Units — Input and output units
`Metric (MKS)` (default) | `English (Velocity in ft/s)` | `English (Velocity in kts)`

Units	Velocity	Density	Force	Moment	Radius	Chord	Hinge offset
`Metric (MKS)`	Meters per second	kg/m³	Newtons	Newton-meter	Meters	Meters	Meters
`English (Velocity in ft/s)`	Feet per second	slug/ft³	Pound force	Pound force-feet	Feet	Feet	Feet
`English (Velocity in kts)`	Knots	slug/ft³	Pound force	Pound force-feet	Feet	Feet	Feet

Programmatic Use

Block Parameter: units

Type: character vector

Values: 'Metric (MKS)' | 'English (Velocity in ft/s)' |

'English (Velocity in
                  kts)'

Default:

'Metric
                (MKS)'

Modeling — Rotor thrust calculation method
`Without flap effects` (default) | `With flap effects`

Rotor thrust calculation method, specified as:

Without flap effects — Model rotor thrust using force and moment calculations. For more information, see Force and Moment.
With flap effects — Effect of tilt in rotor disc due to flap motion, while in forward flight, is included. The steady state lateral and longitudinal flap angles are calculated using the equations from [1] and used in the computation of forces and moments [2]. For more information, see Force and Moment.

Programmatic Use

Block Parameter: modelMode

Type: character vector

Values: 'Without flap effects' | 'With flap effects'

Default: 'Without flap effects'

Include pitch angle inputs — Enable pitch angle inputs
`off` (default) | `on`

Select this check box to enable the pitch angle (swash plate) input ports.

Dependencies

To enable this checkbox

Set the CT and CQ Source dropdown to Compute using BEMT

and/or

Set Modeling to 'With flap effects'

Programmatic Use

Block Parameter: controlInput

Type: character vector

Values: 'on' | 'off'

Default: 'off'

Rotor

CT and CQ Source — Dropdown to select the source of thrust and torque coefficient values
`'Dialog'` (default) | `'Compute using BEMT'` | `'Ports'`

Select the source of the thrust coefficient and torque coefficient values, specified as a character vector of value 'Dialog', 'Compute using BEMT' or 'Ports'. The block assumes the aerodynamic and structural parameters to be constant.

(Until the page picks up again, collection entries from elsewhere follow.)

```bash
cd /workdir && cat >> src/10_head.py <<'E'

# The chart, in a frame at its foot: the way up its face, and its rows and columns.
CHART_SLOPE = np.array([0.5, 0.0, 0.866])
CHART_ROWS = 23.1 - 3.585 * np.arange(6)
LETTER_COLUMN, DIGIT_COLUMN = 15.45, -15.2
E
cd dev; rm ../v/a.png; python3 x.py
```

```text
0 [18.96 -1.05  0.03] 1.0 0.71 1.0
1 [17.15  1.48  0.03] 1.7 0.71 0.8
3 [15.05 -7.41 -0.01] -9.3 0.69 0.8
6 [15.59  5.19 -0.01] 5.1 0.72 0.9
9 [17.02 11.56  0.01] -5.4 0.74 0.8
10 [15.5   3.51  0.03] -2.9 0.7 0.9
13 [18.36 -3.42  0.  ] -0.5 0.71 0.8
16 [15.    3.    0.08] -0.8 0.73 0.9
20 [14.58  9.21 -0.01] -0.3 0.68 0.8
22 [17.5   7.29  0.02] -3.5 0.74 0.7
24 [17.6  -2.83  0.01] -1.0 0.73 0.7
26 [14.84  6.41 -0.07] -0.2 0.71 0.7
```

Select 'Dialog' to manually enter the thrust and torque coefficient values.
Select 'Compute using BEMT' to compute the values using Blade Element Momentum Theory (BEMT). For more information on BEMT, see Thrust Coefficient and Torque Coefficient Calculations.
Select 'Ports' to accept the thrust and torque coefficient values as inputs.

Programmatic Use

Block Parameter: CTCQMode

Type: character vector

Values: 'Dialog' | 'Compute using BEMT'

Default: 'Dialog'

Thrust coefficient (CT) — Thrust coefficient
`0.0107` (default) | nonzero positive scalar

Thrust coefficient, specified as a nonzero positive scalar.

Dependencies

To enable this parameter, set the CT and CQ Source dropdown to 'Dialog'.

Programmatic Use

Block Parameter: CT

Type: character vector

Values: '0.0107' | nonzero positive scalar

Default: '0.0107'

Torque coefficient (CQ) — Torque coefficient
`7.8263e-4` (default) | nonzero positive scalar

Torque coefficient, specified as a nonzero positive scalar.

Dependencies

To enable this parameter, set the CT and CQ Source dropdown to 'Dialog'.

Programmatic Use

Block Parameter: CQ

Type: character vector

Values: '7.8263e-4' | nonzero positive scalar

Default: '7.8263e-4'

Number of blades — Number of blades per rotor
`2` (default) | nonzero positive scalar

Number of blades, specified as a nonzero positive scalar.

Dependencies

To enable this parameter,

Set the CT and CQ Source dropdown to Compute using BEMT

and/or

Set Modeling to 'With flap effects'

Programmatic Use

Block Parameter: Nb

Type: character vector

Values: '2' | nonzero positive scalar

Default: '2'

Output computed CT and CQ — Output computed thrust coefficient and torque coefficient
off (default) | on

Select this check box to output the calculated thrust coefficient and torque coefficient to C_T and C_Q output ports. For more information on these calculations, see Thrust Coefficient and Torque Coefficient Calculations. The block assumes the aerodynamic and structural parameters to be constant.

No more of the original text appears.